The changes, less than a year before President Barack Obama ends his
term, follow sharp political criticism of Pfizer's and Allergan's
merger, which would be the largest inversion deal ever. While the
rules did not single out this deal, one of the provisions takes aim
directly at it.
Shares of Dublin-based Allergan fell 22 percent in after-market
trading, while shares of New York-based Pfizer rose 3 percent.
The companies said they were reviewing the Treasury Department's
notice. "Prior to completing any review, we won't speculate on any
potential impact,” the companies said in a joint statement.
The federal government has grappled with a wave of inversions in
recent years as U.S. companies have sought to slash their tax bills
by redomiciling overseas, though their core operations and
management usually remain in the United States even as they claim a
new tax home.
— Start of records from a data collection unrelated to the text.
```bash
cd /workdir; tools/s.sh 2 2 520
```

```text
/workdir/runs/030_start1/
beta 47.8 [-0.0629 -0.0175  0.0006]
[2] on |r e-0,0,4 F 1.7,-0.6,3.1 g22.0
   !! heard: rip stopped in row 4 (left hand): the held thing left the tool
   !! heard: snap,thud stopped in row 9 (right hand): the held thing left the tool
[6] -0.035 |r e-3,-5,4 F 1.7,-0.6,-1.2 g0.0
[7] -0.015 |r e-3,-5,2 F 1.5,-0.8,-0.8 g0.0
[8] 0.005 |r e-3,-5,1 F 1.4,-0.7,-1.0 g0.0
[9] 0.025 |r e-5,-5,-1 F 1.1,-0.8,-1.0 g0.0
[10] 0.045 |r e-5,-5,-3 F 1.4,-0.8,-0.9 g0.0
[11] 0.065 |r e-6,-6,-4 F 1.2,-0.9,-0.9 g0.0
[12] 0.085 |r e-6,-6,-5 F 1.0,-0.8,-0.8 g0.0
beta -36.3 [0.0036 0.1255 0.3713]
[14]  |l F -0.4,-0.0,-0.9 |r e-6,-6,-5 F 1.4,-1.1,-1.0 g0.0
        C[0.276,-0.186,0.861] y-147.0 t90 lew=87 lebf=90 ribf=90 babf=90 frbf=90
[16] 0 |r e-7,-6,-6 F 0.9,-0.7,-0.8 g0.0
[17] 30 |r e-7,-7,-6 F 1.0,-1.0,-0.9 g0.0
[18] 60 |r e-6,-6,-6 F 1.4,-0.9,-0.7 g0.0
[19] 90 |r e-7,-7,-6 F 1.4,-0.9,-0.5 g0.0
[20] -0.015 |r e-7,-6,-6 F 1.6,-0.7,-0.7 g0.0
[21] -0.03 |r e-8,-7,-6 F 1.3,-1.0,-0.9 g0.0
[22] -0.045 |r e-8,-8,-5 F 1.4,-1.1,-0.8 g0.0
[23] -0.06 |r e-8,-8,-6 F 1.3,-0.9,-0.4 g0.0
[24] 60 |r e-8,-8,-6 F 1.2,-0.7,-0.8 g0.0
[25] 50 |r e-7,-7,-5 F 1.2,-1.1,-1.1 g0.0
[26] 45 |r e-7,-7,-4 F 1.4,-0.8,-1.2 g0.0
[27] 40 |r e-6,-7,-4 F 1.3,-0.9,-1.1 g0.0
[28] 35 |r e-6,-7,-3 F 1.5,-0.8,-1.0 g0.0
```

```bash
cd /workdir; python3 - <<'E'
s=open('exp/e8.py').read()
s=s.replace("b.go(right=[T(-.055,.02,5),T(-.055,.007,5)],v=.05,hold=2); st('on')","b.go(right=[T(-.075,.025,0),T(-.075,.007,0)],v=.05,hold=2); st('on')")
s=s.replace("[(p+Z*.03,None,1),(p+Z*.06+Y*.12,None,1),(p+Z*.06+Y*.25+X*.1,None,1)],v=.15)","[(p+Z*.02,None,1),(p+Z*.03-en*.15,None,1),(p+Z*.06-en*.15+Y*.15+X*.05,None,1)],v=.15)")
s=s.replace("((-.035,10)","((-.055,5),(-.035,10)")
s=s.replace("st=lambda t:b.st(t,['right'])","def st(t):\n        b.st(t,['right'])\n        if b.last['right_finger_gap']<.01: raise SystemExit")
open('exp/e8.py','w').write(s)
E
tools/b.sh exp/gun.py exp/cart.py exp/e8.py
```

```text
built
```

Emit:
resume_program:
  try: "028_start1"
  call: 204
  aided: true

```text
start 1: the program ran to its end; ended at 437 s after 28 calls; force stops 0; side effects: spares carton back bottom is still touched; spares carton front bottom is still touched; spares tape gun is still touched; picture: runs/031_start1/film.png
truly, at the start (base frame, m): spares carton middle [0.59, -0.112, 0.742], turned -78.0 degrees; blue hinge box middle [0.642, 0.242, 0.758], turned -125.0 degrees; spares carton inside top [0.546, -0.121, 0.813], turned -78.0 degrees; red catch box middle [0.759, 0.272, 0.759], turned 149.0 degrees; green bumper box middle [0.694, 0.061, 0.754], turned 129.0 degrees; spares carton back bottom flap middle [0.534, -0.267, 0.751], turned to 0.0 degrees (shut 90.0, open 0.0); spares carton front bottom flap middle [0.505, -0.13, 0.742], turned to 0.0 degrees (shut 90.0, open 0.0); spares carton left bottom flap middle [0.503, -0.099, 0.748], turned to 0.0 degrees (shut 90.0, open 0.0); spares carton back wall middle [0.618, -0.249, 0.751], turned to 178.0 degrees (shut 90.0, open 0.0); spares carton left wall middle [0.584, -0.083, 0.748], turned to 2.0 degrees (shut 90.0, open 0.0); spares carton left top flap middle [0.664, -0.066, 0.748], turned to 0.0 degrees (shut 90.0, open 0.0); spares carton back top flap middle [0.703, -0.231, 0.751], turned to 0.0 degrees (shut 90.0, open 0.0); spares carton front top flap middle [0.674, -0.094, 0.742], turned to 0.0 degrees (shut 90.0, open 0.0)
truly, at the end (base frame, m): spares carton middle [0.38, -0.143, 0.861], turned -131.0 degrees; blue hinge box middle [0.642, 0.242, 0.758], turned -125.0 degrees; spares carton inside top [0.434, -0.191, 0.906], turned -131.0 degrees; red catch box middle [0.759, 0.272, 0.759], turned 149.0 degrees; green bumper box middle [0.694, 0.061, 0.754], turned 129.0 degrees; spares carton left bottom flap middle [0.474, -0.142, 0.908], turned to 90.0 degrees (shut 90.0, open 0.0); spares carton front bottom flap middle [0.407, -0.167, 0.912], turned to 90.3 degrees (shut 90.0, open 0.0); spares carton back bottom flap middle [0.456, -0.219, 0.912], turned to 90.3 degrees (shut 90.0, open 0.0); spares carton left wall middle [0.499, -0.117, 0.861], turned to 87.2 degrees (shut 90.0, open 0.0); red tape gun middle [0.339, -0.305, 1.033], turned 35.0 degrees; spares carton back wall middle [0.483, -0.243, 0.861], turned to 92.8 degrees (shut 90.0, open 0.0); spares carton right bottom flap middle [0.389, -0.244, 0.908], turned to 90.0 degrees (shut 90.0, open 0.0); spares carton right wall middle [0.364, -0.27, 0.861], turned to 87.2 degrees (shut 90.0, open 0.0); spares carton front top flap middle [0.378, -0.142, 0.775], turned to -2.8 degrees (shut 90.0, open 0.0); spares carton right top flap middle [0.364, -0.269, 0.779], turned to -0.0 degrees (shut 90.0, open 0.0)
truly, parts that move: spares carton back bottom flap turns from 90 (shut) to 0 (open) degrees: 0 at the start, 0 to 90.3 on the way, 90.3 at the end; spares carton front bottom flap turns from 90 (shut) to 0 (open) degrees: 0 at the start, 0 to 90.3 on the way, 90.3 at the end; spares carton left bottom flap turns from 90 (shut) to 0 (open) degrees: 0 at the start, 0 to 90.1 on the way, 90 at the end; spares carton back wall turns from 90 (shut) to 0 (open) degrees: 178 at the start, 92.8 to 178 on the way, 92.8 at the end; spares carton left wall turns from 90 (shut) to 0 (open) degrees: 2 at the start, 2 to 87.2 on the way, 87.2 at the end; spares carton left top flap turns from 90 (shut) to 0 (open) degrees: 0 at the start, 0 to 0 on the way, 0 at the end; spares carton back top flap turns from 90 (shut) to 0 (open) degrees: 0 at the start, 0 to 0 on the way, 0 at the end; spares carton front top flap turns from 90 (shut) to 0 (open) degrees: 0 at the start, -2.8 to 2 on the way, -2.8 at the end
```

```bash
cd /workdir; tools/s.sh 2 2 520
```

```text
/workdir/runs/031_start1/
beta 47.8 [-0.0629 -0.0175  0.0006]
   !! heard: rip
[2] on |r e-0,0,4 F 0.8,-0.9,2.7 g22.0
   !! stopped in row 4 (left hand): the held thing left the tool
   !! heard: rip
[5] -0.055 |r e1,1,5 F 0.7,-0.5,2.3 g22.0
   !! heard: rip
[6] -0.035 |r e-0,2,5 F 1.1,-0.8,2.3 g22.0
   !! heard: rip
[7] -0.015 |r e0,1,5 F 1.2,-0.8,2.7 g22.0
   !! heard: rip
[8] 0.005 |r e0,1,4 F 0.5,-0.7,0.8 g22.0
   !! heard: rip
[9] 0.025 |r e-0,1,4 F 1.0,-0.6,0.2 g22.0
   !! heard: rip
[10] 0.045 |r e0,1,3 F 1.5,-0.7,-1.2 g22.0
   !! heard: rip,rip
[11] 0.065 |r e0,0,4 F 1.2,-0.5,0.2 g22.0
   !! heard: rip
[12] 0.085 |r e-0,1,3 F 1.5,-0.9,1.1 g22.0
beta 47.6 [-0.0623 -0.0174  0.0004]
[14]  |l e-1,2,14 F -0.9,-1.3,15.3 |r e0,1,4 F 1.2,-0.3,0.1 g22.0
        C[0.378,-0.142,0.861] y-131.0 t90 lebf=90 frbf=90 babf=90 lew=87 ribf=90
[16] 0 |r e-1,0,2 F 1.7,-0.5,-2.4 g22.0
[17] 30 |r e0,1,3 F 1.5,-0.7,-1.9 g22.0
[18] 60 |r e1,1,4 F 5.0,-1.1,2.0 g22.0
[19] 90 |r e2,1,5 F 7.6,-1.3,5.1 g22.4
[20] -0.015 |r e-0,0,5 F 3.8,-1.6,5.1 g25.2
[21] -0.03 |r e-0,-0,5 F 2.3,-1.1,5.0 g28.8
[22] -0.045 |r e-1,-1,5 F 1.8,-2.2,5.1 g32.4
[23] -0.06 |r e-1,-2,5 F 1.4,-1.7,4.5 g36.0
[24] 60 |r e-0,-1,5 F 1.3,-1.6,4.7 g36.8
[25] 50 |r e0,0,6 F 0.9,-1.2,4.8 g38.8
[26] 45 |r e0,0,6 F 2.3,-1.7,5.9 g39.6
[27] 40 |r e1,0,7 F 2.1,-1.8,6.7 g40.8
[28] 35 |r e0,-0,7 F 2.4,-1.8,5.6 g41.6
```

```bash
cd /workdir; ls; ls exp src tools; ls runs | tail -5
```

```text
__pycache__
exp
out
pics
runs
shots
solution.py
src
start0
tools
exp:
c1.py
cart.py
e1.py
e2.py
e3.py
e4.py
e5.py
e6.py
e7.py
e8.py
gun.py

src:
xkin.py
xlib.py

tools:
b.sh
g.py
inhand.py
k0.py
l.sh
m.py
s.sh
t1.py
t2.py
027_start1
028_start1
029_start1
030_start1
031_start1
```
Several U.S. presidential candidates, including
Republican Donald Trump and Democrat Hillary Clinton, have seized on
the issue in their campaigns.
Obama, a Democrat, has called repeatedly for action by the
Republican-controlled U.S. Congress on inversions, but lawmakers
have done little. He repeated his appeal to Congress on Monday and
said he welcomed the Treasury's action.
The Treasury said in a statement it will impose a three-year limit
on foreign companies bulking up on U.S. assets to avoid ownership
limits for a later inversion deal.
"In simple words, Allergan's key deals in the prior 36 months won't
be counted (as far as meeting the inversion threshold is concerned)
when doing the ownership math for the Pfizer-Allergan deal,"
Evercore analyst Umer Raffat wrote in a note.
These deals include the $66 billion merger of Allergan Plc and
Actavis Plc, the $25 billion purchase of Forest Laboratories and the
$5 billion takeover of Warner Chilcott.
"The real issue is not so much what Allergan may prove or disprove,
or whether Treasury overstepped its authority. The real question is
whether Pfizer reads today's regulations as reason enough to not
continue to pursue the deal," Raffat wrote.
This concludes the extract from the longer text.